A young female scam artist named Lupe passes out while acting as a shill in a Three Card Monte scam on the street. Lupe suffers from a lack of blood to the brain which temporarily paralyzed her ability to make decisions or exercise free will ("aboulia," says Foreman, as "part of a . . . transient ischemic attack"). Measuring from her background, Foreman immediately suspects Lupe's condition stems from drug abuse, while Chase looks for other possibilities, such as toxins in Lupe's apartment. Lupe senses Foreman's disdain for the decisions she's made in her life, and Foreman grapples with his own humble past when his parents come to visit him. When Lupe's symptoms worsen and her organs begin to shut down, Foreman and the team suspect cancer to be the culprit. When cancer does not meet the situation, the team thinks it must be an autoimmune disease. Foreman presses for a full body radiation treatment. However, severe pain after the radiation leads the team to the final, correct diagnosis: an infection. The radiation treatment destroys Lupe's immune system and there is nothing anybody can do to save Lupe. Foreman tries hard to tell Lupe the news and help her cope with it. The two eventually realize they were both right and wrong about each other. Meanwhile, Cuddy and Wilson go out on a date to see an art exhibit together after House asked Cuddy to go to a play with him (at the very end of the previous episode, Act Your Age) and Cuddy declined. House probes Wilson's ex-wife about Wilson and his dating habits. Lupe eventually dies and when House performs an autopsy, it is learned that Lupe had a staph infection from a scratch due to her bra hook and the team didn't notice it because the strap covered it.

This episode is notable in that (according to both Foreman and House) it is the first time the team directly kills a patient. Although previous patients have died in their care, this has always occurred when House correctly diagnoses a disease which has no cure, or occasionally when he makes a diagnosis too late, and once (in the episode "Maternity") in an ethics-bending decision aimed at saving other people's lives. House and Wilson also indirectly helped a patient (who would have otherwise regressed back into a vegetative state) take his own life, so that his son could have his heart, in "Son of Coma Guy".
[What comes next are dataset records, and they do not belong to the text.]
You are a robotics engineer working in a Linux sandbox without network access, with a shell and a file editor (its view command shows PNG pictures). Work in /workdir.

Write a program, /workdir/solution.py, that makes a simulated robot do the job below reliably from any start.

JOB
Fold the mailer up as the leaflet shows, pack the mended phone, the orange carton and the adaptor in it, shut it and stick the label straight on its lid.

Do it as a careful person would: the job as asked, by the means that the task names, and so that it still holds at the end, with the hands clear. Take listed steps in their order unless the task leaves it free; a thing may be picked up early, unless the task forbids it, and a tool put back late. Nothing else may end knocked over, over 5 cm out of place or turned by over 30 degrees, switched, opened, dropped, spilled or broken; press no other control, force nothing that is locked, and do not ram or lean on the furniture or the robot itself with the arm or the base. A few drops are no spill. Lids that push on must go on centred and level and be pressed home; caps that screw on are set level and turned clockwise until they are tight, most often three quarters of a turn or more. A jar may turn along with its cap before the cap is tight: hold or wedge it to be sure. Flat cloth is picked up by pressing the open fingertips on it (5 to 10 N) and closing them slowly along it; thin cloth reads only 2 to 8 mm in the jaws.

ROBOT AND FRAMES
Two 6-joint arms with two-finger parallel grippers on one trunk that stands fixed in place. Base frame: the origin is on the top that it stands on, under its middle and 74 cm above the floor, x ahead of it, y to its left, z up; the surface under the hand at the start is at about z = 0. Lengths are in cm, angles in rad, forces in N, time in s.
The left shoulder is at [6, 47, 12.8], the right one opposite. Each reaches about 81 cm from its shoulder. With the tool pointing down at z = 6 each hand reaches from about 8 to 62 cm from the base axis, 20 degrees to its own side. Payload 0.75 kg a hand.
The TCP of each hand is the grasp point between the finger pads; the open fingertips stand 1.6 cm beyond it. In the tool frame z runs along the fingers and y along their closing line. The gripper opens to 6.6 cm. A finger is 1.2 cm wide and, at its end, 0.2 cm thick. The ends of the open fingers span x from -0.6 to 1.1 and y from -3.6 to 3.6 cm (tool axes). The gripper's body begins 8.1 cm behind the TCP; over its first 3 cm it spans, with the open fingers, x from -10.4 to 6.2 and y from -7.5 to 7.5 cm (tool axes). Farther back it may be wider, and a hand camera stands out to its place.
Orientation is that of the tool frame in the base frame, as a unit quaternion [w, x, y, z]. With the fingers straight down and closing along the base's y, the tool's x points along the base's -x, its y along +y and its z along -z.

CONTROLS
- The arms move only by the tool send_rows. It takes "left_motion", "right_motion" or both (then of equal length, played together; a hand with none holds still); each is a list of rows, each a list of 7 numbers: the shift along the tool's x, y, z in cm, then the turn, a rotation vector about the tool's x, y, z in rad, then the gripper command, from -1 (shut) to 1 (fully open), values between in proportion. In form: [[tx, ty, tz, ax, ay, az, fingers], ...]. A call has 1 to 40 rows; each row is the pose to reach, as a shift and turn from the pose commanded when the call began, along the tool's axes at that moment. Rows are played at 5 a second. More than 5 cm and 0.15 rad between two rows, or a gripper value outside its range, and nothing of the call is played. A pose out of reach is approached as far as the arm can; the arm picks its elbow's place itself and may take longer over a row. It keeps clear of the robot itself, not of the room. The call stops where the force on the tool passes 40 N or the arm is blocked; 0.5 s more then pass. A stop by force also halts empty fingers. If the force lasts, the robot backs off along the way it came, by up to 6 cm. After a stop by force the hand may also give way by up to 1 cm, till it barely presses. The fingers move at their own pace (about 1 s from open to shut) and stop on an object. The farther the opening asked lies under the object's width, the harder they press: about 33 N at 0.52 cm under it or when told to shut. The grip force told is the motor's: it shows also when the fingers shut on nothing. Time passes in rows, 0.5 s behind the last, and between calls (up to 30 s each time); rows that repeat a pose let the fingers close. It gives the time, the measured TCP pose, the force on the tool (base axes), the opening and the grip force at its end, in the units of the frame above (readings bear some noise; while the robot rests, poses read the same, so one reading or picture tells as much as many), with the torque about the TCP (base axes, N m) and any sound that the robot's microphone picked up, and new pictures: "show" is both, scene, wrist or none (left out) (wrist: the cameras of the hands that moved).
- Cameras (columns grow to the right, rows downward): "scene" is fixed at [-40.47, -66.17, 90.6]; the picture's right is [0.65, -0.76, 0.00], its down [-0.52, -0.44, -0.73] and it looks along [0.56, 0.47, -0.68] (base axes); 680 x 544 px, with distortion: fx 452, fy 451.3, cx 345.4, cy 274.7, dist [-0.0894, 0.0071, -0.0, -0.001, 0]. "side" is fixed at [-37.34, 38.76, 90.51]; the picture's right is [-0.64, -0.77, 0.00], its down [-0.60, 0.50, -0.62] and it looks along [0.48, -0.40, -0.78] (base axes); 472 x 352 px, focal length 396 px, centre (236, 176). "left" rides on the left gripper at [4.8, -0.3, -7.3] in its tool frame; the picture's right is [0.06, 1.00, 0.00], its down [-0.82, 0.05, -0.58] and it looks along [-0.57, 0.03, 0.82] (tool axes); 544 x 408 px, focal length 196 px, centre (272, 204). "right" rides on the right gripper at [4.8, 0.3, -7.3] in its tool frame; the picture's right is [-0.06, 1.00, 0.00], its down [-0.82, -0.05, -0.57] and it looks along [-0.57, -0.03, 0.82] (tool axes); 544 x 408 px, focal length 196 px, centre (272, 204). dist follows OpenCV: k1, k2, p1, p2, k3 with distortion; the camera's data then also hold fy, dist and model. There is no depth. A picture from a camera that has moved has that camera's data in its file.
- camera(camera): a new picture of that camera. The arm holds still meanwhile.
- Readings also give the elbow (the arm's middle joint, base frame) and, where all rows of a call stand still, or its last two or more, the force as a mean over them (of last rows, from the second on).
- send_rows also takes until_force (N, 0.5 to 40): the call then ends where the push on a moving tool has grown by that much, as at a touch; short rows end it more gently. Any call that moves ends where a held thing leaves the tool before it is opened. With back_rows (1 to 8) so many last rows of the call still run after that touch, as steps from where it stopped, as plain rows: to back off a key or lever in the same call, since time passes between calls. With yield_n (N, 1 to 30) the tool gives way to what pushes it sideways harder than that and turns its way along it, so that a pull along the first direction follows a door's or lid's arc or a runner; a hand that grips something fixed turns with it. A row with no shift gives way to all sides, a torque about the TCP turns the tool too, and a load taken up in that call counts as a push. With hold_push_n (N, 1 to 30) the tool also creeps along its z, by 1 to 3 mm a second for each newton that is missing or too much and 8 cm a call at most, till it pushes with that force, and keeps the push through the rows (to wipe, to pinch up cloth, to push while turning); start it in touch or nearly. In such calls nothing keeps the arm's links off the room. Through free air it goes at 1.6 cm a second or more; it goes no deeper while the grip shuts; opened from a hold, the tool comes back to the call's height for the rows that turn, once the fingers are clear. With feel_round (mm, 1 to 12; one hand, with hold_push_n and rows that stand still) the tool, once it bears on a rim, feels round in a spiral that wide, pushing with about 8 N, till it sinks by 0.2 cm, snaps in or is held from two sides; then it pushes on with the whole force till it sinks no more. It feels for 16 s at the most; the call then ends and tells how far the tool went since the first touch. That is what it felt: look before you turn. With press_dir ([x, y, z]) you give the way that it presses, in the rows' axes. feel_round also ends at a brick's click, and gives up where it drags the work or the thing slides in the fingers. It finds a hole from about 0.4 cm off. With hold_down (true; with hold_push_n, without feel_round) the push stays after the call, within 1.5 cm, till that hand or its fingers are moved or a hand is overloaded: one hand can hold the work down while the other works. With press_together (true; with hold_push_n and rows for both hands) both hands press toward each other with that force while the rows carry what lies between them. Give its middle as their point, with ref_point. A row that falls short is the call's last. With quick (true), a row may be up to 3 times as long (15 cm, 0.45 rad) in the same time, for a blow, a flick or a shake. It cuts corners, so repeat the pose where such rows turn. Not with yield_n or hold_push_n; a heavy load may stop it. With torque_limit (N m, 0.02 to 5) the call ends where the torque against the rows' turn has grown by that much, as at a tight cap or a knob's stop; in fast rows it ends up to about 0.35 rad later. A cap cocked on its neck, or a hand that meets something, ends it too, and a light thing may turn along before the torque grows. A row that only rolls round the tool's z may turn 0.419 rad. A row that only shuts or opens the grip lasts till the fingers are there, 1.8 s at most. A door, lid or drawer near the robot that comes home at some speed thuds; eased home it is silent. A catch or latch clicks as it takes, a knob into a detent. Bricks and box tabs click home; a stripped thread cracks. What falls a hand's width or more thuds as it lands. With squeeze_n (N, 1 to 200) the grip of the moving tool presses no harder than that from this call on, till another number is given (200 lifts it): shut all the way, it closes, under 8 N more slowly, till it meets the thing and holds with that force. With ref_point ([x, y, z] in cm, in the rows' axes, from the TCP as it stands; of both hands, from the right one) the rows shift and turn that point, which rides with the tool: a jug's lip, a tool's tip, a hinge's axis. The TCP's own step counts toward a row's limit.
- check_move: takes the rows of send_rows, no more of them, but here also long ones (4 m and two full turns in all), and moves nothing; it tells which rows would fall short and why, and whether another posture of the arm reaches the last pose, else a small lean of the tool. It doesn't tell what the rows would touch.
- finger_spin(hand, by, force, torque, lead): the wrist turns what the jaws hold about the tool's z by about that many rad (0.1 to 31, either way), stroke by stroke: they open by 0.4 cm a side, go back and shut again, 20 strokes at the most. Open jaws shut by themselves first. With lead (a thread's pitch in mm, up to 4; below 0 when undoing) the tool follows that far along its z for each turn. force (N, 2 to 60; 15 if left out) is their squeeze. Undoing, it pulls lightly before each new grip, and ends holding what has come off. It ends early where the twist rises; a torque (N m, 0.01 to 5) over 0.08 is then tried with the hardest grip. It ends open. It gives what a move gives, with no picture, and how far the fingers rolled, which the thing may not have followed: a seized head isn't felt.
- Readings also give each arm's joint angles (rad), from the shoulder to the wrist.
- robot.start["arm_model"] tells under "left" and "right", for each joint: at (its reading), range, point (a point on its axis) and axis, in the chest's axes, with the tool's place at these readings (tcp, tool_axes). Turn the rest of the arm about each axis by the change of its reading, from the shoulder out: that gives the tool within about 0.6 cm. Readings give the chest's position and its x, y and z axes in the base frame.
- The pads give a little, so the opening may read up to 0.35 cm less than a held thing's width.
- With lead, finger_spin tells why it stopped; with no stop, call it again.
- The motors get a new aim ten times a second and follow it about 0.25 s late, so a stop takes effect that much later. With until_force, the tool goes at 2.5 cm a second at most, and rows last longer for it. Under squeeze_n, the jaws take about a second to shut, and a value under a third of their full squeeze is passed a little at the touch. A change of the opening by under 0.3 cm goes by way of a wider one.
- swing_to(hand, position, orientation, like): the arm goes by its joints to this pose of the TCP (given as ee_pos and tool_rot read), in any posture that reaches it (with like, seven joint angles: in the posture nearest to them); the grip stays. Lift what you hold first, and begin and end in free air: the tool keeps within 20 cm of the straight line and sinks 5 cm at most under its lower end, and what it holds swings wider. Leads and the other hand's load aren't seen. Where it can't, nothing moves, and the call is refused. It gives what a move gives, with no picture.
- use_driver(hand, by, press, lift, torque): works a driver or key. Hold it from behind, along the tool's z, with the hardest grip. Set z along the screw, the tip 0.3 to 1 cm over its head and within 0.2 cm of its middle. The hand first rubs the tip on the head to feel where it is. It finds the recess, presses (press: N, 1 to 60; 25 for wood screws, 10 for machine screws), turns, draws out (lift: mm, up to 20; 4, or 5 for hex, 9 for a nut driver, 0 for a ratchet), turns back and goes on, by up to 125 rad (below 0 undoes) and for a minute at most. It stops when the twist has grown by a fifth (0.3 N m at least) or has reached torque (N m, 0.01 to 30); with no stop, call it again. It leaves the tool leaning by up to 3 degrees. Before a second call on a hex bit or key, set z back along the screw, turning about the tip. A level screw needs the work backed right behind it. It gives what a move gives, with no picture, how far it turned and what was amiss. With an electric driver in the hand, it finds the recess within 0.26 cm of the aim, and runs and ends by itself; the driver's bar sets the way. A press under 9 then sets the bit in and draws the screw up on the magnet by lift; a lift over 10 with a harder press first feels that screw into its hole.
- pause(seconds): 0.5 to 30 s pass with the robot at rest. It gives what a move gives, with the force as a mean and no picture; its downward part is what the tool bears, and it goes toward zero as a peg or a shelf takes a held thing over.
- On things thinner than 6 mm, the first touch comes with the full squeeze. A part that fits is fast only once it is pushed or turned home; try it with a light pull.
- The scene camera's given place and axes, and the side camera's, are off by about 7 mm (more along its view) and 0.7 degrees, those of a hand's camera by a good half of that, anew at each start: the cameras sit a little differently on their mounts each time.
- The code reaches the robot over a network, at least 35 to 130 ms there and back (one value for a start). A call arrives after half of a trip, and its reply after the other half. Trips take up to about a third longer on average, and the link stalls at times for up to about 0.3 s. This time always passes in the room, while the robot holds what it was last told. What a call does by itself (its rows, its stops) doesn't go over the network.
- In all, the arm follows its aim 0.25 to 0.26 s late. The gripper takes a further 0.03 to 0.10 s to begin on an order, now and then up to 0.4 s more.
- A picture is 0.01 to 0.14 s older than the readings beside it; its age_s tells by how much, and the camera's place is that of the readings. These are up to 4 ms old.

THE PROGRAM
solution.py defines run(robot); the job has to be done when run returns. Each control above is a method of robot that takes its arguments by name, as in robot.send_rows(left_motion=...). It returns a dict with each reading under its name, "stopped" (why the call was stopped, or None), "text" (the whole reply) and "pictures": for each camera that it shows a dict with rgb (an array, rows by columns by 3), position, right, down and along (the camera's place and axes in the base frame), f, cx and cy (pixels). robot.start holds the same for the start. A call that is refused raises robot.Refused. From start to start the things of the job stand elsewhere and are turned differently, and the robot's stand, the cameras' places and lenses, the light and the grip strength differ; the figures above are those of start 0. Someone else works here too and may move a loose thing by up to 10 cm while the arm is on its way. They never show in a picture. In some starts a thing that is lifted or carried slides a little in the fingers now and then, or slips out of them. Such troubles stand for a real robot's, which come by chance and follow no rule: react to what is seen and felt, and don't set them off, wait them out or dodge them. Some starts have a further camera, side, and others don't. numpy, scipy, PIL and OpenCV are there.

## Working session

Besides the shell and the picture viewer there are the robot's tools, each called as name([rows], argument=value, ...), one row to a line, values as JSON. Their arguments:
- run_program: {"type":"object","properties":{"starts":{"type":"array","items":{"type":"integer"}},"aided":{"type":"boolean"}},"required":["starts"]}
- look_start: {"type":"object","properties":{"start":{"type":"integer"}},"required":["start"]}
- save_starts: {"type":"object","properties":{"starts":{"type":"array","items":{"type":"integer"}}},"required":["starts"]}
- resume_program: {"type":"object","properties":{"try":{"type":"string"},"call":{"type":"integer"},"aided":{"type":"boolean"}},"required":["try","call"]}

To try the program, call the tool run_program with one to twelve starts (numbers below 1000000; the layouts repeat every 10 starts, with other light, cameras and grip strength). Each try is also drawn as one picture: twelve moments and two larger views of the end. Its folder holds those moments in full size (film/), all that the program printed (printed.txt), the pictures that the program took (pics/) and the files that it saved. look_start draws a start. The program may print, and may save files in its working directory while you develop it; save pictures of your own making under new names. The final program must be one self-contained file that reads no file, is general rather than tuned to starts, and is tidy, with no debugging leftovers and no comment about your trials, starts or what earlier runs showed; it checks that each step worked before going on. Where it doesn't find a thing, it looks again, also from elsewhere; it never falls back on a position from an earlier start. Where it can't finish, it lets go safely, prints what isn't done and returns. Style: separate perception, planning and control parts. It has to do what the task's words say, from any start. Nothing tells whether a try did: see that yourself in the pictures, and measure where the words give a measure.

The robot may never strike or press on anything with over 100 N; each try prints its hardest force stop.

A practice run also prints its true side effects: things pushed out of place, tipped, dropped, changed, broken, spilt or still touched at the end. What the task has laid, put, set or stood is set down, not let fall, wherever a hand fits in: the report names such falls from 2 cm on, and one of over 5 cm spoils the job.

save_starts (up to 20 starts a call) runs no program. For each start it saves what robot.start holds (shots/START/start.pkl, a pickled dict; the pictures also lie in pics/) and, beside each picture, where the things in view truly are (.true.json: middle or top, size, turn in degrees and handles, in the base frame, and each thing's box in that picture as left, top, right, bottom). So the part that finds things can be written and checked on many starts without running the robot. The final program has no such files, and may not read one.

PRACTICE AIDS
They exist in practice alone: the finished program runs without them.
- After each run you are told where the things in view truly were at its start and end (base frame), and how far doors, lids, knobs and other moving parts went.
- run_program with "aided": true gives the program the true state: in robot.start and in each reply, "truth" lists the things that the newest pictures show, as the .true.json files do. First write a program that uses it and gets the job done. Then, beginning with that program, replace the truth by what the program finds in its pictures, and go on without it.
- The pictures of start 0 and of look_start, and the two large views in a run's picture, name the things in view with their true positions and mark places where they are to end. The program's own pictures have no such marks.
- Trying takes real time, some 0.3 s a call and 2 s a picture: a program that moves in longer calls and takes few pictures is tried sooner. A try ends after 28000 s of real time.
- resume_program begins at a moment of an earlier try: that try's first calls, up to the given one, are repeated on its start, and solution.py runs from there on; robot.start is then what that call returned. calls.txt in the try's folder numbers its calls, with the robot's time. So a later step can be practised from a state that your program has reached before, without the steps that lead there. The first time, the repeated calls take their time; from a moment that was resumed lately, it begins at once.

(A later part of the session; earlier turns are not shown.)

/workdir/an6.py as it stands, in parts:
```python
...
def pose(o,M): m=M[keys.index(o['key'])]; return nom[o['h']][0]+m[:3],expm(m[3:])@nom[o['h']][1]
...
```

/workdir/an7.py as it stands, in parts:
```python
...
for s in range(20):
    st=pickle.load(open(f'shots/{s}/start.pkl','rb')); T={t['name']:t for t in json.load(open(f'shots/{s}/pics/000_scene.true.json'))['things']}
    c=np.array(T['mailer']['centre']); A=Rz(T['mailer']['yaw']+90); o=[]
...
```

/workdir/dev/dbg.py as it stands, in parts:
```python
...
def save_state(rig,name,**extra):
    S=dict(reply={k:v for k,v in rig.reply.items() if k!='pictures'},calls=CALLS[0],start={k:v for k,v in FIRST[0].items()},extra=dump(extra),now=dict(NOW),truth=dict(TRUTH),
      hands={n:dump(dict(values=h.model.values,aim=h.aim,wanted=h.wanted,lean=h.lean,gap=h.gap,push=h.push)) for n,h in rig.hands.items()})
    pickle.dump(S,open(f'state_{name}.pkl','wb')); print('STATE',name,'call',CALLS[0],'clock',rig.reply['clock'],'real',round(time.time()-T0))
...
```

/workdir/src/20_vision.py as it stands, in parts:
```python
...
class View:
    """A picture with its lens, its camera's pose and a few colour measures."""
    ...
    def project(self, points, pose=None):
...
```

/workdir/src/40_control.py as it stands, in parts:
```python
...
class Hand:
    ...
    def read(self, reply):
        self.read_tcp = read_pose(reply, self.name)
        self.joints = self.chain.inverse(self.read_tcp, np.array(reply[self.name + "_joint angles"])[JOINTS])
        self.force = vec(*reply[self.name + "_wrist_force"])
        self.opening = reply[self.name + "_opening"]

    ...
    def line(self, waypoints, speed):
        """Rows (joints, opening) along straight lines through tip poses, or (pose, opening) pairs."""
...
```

This episode also portrays House's obsession for solving the medical mystery in an unprecedented manner. When it becomes clear that they cannot cure Lupe, House tries to perform tests on her while she is still alive. When Foreman forbids this, House becomes frustrated and says "I need to know". By the end of the episode, House too feels disappointed by the patient's death, especially after his autopsy reveals her original illness and its cause to be so mundane. However, unlike Foreman, House feels that the team took an appropriate course of action, stating that their unconventional decision-making abilities make them better doctors.

It ends with a small talk between Foreman and his mother, who is suffering from Alzheimer's. He realizes at the end of their conversation that she was not aware that he was her son. Foreman asks, "Do you know who I am, mom? It's Eric.", with her replying "Of course it is, of course... my little boy's name is Eric..."

[edit] Awards

Omar Epps submitted this episode for consideration in the category of "Outstanding Supporting Actor in a Drama Series" on his behalf for the 2007 Emmy Awards.[1]